Kritischere Geister stellen in der Zwischenzeit jedoch die Behauptung auf, dass Goldman sich des Frontrunnings schuldig gemacht habe. Schließlich seien die seitens des amerikanischen Finanzministeriums erworbenen Anleihen zu einem späteren Zeitpunkt stets mit Gewinn an die eigenen Kunden weitergereicht worden. Massiv wachsende Bedenken unter Großkunden der Bank hätten dazu geführt, dass die Anzahl an Direktbietern im Jahr 2010 deutlich zugenommen habe.  

 

Großkunden von Goldman hätten demnach offensichtlich nach Wegen gesucht, um die Bank im Hinblick auf US-Staatsanleiheauktionen zu umgehen. Das Wall Street Journal hatte zum damaligen Zeitpunkt (im Jahr 2010) bereits darüber berichtet, dass Großinvestoren ihr Geld an den US-Staatsanleihemärkten anlegen wollten, ohne jedoch deren Intentionen gegenüber den Primary Dealern offenlegen zu müssen.

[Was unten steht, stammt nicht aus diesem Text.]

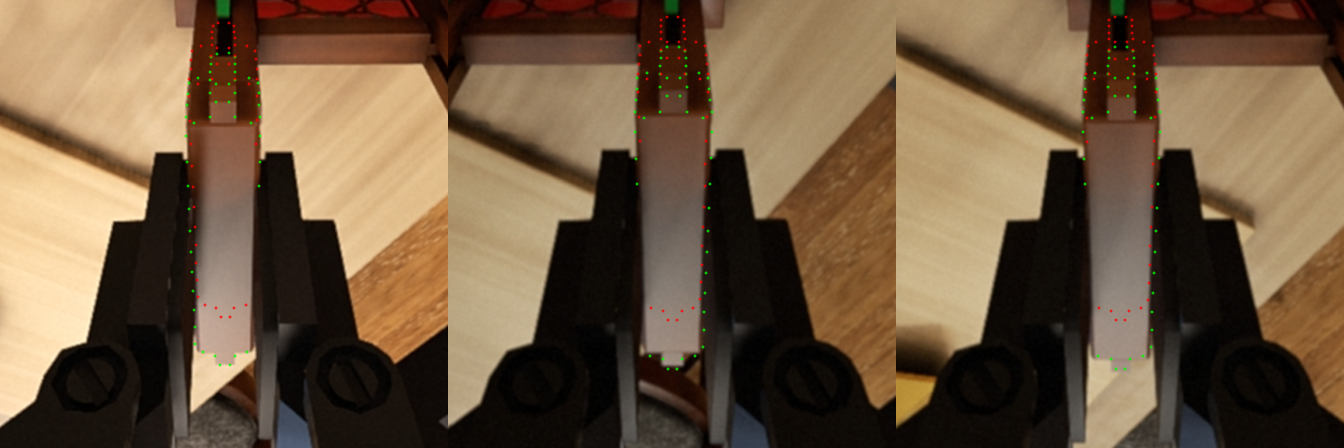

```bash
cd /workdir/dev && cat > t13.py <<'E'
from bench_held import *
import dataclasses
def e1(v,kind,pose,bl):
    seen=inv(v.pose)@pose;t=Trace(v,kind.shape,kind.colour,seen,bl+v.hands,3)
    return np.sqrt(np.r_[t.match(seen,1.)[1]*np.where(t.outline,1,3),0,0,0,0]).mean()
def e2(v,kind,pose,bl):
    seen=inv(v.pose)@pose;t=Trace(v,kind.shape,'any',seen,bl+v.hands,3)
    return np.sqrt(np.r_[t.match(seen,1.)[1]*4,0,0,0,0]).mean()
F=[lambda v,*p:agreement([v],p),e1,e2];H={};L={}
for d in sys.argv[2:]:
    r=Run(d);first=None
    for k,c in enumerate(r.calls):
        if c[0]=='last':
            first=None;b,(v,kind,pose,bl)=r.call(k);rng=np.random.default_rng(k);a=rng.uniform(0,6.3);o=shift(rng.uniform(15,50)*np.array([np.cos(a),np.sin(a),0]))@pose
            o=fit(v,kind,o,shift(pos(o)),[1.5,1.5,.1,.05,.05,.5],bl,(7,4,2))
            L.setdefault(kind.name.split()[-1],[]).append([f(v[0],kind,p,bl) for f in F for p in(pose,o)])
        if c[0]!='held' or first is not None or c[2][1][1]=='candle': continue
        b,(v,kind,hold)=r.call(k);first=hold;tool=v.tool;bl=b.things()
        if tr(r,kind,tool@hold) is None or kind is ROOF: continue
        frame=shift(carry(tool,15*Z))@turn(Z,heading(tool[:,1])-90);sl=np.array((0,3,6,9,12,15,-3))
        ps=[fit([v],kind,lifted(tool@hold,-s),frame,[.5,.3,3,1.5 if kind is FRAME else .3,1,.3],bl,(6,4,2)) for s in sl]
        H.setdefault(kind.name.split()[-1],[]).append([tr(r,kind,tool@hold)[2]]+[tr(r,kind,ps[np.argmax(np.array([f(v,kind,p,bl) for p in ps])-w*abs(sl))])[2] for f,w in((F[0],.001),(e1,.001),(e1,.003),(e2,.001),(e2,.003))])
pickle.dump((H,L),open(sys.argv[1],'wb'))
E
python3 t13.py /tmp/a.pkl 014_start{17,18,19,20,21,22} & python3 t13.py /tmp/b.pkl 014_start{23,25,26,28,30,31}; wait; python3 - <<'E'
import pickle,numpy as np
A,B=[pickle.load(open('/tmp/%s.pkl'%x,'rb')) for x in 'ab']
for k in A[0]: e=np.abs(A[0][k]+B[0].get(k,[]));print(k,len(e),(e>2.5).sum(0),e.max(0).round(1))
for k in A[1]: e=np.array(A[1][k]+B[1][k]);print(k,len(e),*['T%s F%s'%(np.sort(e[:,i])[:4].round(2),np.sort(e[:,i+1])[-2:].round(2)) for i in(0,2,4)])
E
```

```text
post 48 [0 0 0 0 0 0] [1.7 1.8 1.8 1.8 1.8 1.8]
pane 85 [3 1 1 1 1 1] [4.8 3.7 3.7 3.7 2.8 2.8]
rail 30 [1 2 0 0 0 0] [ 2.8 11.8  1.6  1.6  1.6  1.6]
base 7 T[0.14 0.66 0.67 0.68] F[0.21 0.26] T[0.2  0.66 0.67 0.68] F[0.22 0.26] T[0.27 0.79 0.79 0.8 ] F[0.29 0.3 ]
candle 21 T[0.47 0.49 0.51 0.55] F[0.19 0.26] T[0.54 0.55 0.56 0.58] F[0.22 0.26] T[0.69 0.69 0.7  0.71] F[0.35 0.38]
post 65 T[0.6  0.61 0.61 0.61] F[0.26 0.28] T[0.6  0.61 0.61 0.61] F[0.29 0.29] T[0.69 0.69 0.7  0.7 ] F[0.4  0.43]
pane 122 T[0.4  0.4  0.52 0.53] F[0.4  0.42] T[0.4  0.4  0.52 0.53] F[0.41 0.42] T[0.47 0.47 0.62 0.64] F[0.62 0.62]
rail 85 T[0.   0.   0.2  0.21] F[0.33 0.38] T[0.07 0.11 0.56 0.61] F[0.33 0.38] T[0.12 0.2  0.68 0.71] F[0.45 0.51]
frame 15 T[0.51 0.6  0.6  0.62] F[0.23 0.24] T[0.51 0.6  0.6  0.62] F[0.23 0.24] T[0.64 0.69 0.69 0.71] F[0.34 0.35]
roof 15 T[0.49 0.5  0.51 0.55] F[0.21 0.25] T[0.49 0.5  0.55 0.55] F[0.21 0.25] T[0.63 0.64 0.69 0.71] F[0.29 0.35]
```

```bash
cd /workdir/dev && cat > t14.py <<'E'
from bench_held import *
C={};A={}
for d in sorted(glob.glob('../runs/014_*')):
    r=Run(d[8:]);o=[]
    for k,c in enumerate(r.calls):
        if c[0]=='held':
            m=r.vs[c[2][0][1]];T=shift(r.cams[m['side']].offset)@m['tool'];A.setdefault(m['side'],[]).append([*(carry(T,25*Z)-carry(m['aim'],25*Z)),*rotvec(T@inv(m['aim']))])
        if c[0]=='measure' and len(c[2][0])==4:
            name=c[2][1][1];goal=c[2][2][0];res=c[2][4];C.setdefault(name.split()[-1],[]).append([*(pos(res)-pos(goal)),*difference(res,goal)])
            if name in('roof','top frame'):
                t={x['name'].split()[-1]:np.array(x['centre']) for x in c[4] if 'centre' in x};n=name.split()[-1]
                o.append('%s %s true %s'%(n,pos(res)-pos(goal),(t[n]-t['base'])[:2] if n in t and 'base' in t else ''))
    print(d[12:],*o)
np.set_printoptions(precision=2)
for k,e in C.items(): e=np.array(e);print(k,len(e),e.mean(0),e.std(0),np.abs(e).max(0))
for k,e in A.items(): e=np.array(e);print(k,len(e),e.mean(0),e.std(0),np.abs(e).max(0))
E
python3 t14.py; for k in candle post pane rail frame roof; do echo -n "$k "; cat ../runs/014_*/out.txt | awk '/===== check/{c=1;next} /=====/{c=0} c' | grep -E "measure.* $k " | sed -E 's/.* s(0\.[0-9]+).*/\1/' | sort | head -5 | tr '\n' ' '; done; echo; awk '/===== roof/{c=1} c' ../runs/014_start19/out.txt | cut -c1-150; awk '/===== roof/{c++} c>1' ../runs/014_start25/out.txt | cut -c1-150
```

Deutsche Bank auch betroffen?

Zum Zeitpunkt, zu dem die Marktmanipulationen durchgeführt worden sein sollen, bekleidete Donald Trumps heutiger Wirtschaftsberater Gary Cohn – hinter CEO Lloyd Blankfein – bei Goldman Sachs die zweithöchste Position im Konzern. Aus diesem Grund dürfte davon auszugehen sein, dass die Investigationen des US-Justizministeriums unter aller Voraussicht im Sand verlaufen werden. Des Weiteren sollen sich die Ermittlungen auf vier weitere Banken erstrecken, die mit Goldman-Händlern unter einer Decke gesteckt haben sollen.

Und die Deutsche Bank AG ist wohl einmal mehr ganz vorne mit dabei. Es gibt anscheinend kaum ein Betrugsfettnäpfchen, das Deutschlands größte Geschäftsbank in den vergangenen Jahren ausgelassen hätte. Es wäre einfach nur noch beschämend, falls sich die Anschuldigungen bewahrheiten sollten. Ferner sollen auch die Schweizerische UBS AG, die französische BNP Paribas und die britische Royal Bank of Scotland mit von der Partie gewesen sein.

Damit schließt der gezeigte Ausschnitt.